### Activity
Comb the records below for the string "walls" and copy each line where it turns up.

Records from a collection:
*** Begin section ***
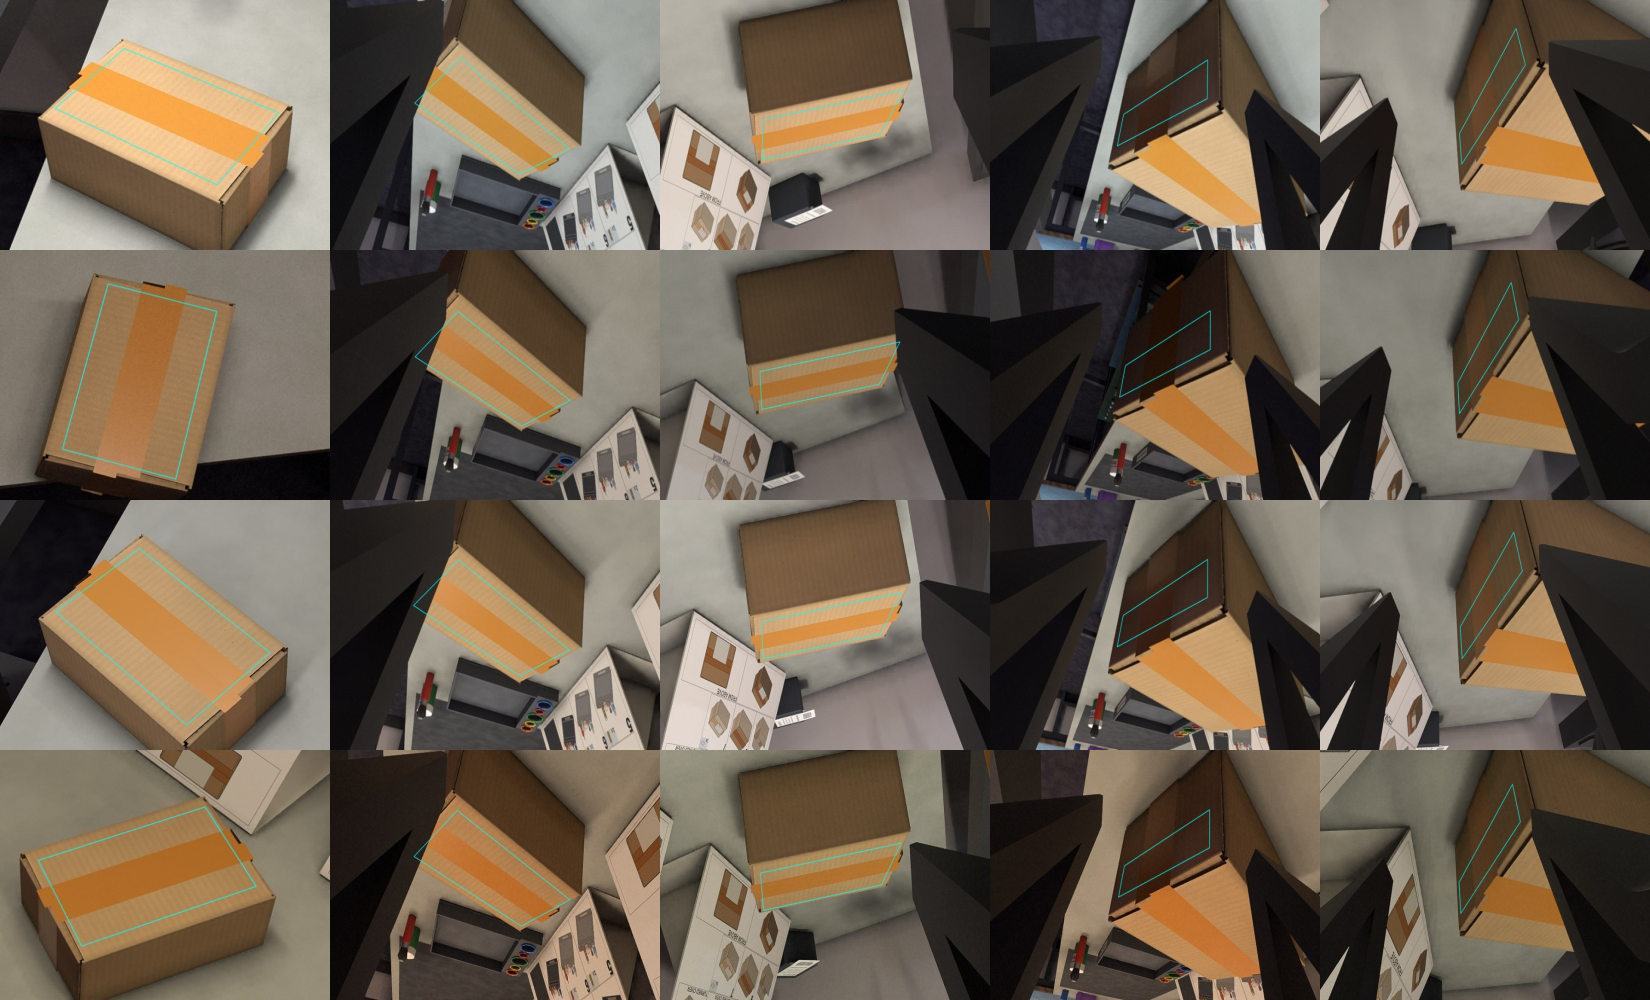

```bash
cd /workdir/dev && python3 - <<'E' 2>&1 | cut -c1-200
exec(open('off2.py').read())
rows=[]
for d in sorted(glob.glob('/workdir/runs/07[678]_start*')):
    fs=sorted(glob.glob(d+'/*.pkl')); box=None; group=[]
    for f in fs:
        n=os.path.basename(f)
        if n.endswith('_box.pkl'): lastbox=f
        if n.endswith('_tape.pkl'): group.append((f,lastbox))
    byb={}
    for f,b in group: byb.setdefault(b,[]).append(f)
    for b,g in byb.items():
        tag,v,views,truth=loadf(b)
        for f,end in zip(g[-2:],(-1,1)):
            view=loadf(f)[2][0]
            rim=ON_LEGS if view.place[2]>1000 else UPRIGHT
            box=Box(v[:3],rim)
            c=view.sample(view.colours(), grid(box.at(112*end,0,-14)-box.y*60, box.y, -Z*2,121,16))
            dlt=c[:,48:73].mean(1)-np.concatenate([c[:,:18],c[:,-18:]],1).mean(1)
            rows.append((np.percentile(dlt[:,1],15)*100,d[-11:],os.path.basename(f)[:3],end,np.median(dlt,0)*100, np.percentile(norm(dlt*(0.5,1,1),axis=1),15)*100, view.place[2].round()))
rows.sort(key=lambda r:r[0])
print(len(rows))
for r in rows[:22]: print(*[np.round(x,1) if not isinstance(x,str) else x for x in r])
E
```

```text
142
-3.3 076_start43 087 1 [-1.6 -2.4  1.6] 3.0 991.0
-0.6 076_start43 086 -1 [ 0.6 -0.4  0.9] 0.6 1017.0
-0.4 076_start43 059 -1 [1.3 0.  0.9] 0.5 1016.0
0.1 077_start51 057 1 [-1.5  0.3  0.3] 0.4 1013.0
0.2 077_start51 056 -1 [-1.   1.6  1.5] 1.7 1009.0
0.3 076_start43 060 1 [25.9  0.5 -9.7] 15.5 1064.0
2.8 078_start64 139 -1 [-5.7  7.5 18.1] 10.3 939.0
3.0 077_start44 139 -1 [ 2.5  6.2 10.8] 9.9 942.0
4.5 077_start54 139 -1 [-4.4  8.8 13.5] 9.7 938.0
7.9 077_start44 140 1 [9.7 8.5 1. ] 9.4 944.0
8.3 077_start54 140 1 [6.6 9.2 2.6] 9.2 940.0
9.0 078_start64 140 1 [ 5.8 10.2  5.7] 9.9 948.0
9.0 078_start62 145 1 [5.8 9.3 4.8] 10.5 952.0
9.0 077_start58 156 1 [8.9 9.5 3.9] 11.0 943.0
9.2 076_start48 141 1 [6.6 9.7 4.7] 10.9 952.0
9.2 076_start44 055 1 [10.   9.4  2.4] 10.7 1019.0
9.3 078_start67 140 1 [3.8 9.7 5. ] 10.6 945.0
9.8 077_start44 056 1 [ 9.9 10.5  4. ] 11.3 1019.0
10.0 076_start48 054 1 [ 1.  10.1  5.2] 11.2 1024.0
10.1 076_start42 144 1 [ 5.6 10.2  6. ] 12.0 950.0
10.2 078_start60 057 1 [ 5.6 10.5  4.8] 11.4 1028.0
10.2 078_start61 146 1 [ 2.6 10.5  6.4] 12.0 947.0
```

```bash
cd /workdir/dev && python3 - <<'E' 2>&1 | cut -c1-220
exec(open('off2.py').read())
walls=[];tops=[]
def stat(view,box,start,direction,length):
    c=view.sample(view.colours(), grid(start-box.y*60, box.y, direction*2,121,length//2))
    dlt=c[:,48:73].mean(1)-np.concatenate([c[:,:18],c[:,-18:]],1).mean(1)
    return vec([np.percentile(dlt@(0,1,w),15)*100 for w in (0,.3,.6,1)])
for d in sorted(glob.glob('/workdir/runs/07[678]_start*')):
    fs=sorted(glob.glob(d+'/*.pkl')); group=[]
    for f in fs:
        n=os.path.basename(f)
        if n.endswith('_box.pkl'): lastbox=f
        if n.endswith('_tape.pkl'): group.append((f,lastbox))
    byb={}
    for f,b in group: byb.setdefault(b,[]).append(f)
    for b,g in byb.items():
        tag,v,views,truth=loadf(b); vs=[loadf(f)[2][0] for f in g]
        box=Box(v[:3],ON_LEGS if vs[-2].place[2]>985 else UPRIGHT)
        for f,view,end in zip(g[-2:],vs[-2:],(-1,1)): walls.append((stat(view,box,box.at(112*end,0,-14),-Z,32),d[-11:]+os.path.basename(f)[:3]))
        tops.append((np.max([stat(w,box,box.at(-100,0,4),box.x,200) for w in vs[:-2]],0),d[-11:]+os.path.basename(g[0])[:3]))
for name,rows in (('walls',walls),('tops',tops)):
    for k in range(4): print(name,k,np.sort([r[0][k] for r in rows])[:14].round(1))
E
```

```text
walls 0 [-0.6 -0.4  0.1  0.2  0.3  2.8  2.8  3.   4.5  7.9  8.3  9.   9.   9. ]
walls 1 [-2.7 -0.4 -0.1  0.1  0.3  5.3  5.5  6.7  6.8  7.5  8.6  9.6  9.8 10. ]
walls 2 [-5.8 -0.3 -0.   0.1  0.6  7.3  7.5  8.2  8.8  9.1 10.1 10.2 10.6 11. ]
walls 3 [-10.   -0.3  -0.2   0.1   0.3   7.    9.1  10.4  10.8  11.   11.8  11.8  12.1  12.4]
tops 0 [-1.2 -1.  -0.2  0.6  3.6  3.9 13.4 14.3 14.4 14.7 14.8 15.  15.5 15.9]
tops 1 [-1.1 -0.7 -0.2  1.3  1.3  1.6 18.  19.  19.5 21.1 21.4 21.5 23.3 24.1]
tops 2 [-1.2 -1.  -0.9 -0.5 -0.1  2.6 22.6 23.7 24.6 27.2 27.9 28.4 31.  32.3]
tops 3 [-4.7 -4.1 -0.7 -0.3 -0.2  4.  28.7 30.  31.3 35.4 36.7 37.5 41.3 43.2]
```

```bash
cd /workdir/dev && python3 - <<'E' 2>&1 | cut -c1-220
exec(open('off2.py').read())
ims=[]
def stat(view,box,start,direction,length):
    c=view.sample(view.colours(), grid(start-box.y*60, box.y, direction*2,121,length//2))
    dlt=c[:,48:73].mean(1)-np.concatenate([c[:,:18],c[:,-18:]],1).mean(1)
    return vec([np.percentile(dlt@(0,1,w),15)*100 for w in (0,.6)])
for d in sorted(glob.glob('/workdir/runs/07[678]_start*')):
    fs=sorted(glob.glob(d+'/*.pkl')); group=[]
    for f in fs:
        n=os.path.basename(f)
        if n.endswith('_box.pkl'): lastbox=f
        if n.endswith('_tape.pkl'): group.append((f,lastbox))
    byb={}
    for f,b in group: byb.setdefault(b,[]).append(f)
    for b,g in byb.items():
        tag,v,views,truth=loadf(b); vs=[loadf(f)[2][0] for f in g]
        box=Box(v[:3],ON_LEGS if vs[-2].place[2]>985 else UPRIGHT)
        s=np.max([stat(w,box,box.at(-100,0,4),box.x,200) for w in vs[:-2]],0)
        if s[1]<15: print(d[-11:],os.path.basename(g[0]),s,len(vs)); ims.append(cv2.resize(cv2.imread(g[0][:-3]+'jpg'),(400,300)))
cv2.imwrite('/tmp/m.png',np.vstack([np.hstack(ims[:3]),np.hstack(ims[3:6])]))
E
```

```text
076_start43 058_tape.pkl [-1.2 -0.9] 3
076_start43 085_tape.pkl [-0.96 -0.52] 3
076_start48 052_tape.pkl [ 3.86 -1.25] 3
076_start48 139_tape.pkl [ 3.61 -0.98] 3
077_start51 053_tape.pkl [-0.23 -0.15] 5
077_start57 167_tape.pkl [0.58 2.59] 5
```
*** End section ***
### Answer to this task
walls=[];tops=[]
        for f,view,end in zip(g[-2:],vs[-2:],(-1,1)): walls.append((stat(view,box,box.at(112*end,0,-14),-Z,32),d[-11:]+os.path.basename(f)[:3]))
for name,rows in (('walls',walls),('tops',tops)):
walls 0 [-0.6 -0.4  0.1  0.2  0.3  2.8  2.8  3.   4.5  7.9  8.3  9.   9.   9. ]
walls 1 [-2.7 -0.4 -0.1  0.1  0.3  5.3  5.5  6.7  6.8  7.5  8.6  9.6  9.8 10. ]
walls 2 [-5.8 -0.3 -0.   0.1  0.6  7.3  7.5  8.2  8.8  9.1 10.1 10.2 10.6 11. ]
walls 3 [-10.   -0.3  -0.2   0.1   0.3   7.    9.1  10.4  10.8  11.   11.8  11.8  12.1  12.4]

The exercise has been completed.